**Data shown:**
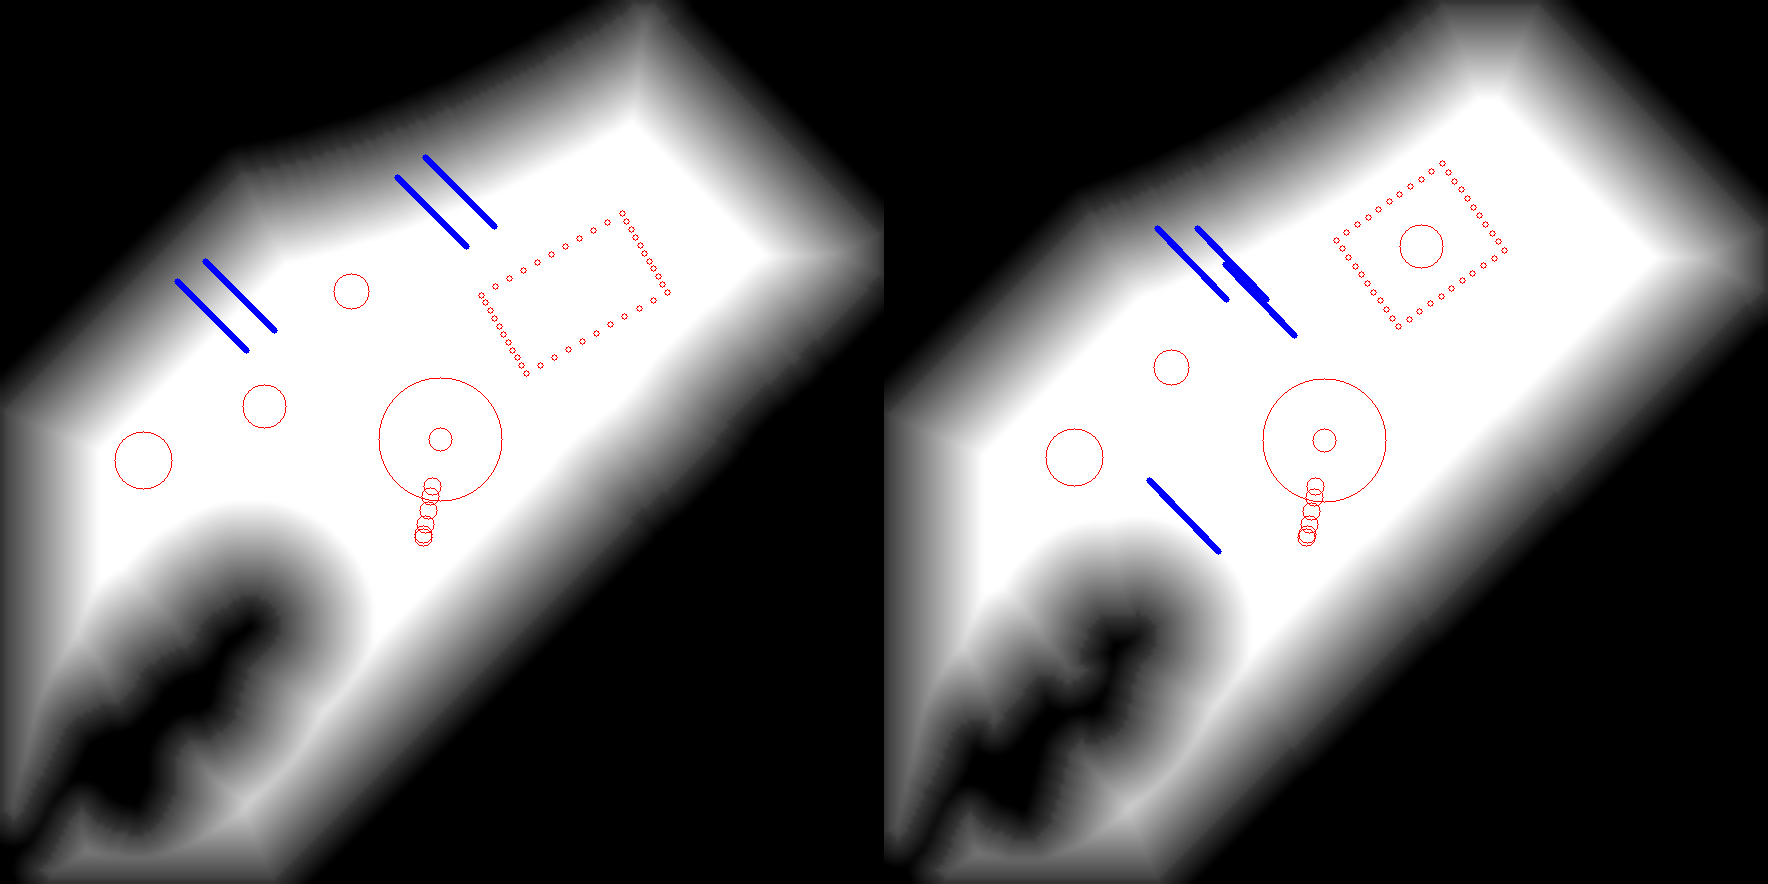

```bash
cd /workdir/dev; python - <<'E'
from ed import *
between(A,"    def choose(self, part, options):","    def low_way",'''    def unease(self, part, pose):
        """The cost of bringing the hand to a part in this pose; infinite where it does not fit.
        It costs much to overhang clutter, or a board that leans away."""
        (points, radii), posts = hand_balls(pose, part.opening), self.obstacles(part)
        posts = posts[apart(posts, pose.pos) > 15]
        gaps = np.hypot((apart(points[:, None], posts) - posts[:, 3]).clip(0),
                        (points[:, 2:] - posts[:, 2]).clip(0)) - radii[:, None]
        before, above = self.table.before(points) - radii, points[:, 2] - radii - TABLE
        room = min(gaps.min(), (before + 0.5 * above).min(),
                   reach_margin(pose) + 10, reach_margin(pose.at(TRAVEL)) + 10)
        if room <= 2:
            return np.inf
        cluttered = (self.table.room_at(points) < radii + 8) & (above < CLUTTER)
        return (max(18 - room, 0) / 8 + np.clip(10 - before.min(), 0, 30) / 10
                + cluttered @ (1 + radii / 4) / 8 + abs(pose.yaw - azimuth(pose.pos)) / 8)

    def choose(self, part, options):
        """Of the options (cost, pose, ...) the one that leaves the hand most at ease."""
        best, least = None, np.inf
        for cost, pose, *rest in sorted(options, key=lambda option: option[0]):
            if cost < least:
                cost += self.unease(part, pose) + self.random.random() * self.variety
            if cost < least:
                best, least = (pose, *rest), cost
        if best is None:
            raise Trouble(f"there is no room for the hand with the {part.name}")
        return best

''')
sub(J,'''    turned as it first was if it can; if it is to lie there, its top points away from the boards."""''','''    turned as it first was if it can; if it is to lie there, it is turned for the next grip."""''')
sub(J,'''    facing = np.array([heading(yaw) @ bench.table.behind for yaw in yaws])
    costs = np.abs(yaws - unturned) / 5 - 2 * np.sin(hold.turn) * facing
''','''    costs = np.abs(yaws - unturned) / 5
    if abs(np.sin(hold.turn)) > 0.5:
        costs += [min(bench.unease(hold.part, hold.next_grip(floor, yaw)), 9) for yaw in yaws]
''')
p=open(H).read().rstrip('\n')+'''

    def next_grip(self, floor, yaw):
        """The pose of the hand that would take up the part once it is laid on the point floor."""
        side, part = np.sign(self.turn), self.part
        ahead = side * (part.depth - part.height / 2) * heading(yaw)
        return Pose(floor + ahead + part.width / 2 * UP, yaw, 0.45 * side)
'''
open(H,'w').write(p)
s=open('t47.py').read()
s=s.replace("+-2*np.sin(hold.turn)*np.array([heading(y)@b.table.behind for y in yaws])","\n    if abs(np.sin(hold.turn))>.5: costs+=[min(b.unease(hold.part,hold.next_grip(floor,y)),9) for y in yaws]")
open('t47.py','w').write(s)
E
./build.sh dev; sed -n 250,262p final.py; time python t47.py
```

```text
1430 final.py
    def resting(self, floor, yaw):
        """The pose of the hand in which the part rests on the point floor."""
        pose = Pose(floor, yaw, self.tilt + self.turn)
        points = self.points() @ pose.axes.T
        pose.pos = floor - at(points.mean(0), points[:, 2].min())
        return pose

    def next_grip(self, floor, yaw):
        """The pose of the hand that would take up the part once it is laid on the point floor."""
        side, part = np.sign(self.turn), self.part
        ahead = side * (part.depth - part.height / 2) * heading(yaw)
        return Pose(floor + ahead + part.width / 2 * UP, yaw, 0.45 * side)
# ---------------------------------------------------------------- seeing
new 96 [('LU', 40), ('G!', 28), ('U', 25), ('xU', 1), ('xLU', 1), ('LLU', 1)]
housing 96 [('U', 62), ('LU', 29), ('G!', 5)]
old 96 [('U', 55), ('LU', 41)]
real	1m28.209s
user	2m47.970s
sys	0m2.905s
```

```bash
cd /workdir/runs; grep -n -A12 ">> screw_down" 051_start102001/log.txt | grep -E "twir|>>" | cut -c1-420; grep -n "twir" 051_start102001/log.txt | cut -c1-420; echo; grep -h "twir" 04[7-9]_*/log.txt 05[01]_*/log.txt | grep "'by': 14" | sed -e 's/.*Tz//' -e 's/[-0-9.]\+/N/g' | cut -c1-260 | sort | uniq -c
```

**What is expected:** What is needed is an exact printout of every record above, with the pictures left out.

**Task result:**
```bash
cd /workdir/dev; python - <<'E'
from ed import *
between(A,"    def choose(self, part, options):","    def low_way",'''    def unease(self, part, pose):
        """The cost of bringing the hand to a part in this pose; infinite where it does not fit.
        It costs much to overhang clutter, or a board that leans away."""
        (points, radii), posts = hand_balls(pose, part.opening), self.obstacles(part)
        posts = posts[apart(posts, pose.pos) > 15]
        gaps = np.hypot((apart(points[:, None], posts) - posts[:, 3]).clip(0),
                        (points[:, 2:] - posts[:, 2]).clip(0)) - radii[:, None]
        before, above = self.table.before(points) - radii, points[:, 2] - radii - TABLE
        room = min(gaps.min(), (before + 0.5 * above).min(),
                   reach_margin(pose) + 10, reach_margin(pose.at(TRAVEL)) + 10)
        if room <= 2:
            return np.inf
        cluttered = (self.table.room_at(points) < radii + 8) & (above < CLUTTER)
        return (max(18 - room, 0) / 8 + np.clip(10 - before.min(), 0, 30) / 10
                + cluttered @ (1 + radii / 4) / 8 + abs(pose.yaw - azimuth(pose.pos)) / 8)

    def choose(self, part, options):
        """Of the options (cost, pose, ...) the one that leaves the hand most at ease."""
        best, least = None, np.inf
        for cost, pose, *rest in sorted(options, key=lambda option: option[0]):
            if cost < least:
                cost += self.unease(part, pose) + self.random.random() * self.variety
            if cost < least:
                best, least = (pose, *rest), cost
        if best is None:
            raise Trouble(f"there is no room for the hand with the {part.name}")
        return best

''')
sub(J,'''    turned as it first was if it can; if it is to lie there, its top points away from the boards."""''','''    turned as it first was if it can; if it is to lie there, it is turned for the next grip."""''')
sub(J,'''    facing = np.array([heading(yaw) @ bench.table.behind for yaw in yaws])
    costs = np.abs(yaws - unturned) / 5 - 2 * np.sin(hold.turn) * facing
''','''    costs = np.abs(yaws - unturned) / 5
    if abs(np.sin(hold.turn)) > 0.5:
        costs += [min(bench.unease(hold.part, hold.next_grip(floor, yaw)), 9) for yaw in yaws]
''')
p=open(H).read().rstrip('\n')+'''

    def next_grip(self, floor, yaw):
        """The pose of the hand that would take up the part once it is laid on the point floor."""
        side, part = np.sign(self.turn), self.part
        ahead = side * (part.depth - part.height / 2) * heading(yaw)
        return Pose(floor + ahead + part.width / 2 * UP, yaw, 0.45 * side)
'''
open(H,'w').write(p)
s=open('t47.py').read()
s=s.replace("+-2*np.sin(hold.turn)*np.array([heading(y)@b.table.behind for y in yaws])","\n    if abs(np.sin(hold.turn))>.5: costs+=[min(b.unease(hold.part,hold.next_grip(floor,y)),9) for y in yaws]")
open('t47.py','w').write(s)
E
./build.sh dev; sed -n 250,262p final.py; time python t47.py
```

```text
1430 final.py
    def resting(self, floor, yaw):
        """The pose of the hand in which the part rests on the point floor."""
        pose = Pose(floor, yaw, self.tilt + self.turn)
        points = self.points() @ pose.axes.T
        pose.pos = floor - at(points.mean(0), points[:, 2].min())
        return pose

    def next_grip(self, floor, yaw):
        """The pose of the hand that would take up the part once it is laid on the point floor."""
        side, part = np.sign(self.turn), self.part
        ahead = side * (part.depth - part.height / 2) * heading(yaw)
        return Pose(floor + ahead + part.width / 2 * UP, yaw, 0.45 * side)
# ---------------------------------------------------------------- seeing
new 96 [('LU', 40), ('G!', 28), ('U', 25), ('xU', 1), ('xLU', 1), ('LLU', 1)]
housing 96 [('U', 62), ('LU', 29), ('G!', 5)]
old 96 [('U', 55), ('LU', 41)]
real	1m28.209s
user	2m47.970s
sys	0m2.905s
```

```bash
cd /workdir/runs; grep -n -A12 ">> screw_down" 051_start102001/log.txt | grep -E "twir|>>" | cut -c1-420; grep -n "twir" 051_start102001/log.txt | cut -c1-420; echo; grep -h "twir" 04[7-9]_*/log.txt 05[01]_*/log.txt | grep "'by': 14" | sed -e 's/.*Tz//' -e 's/[-0-9.]\+/N/g' | cut -c1-260 | sort | uniq -c
```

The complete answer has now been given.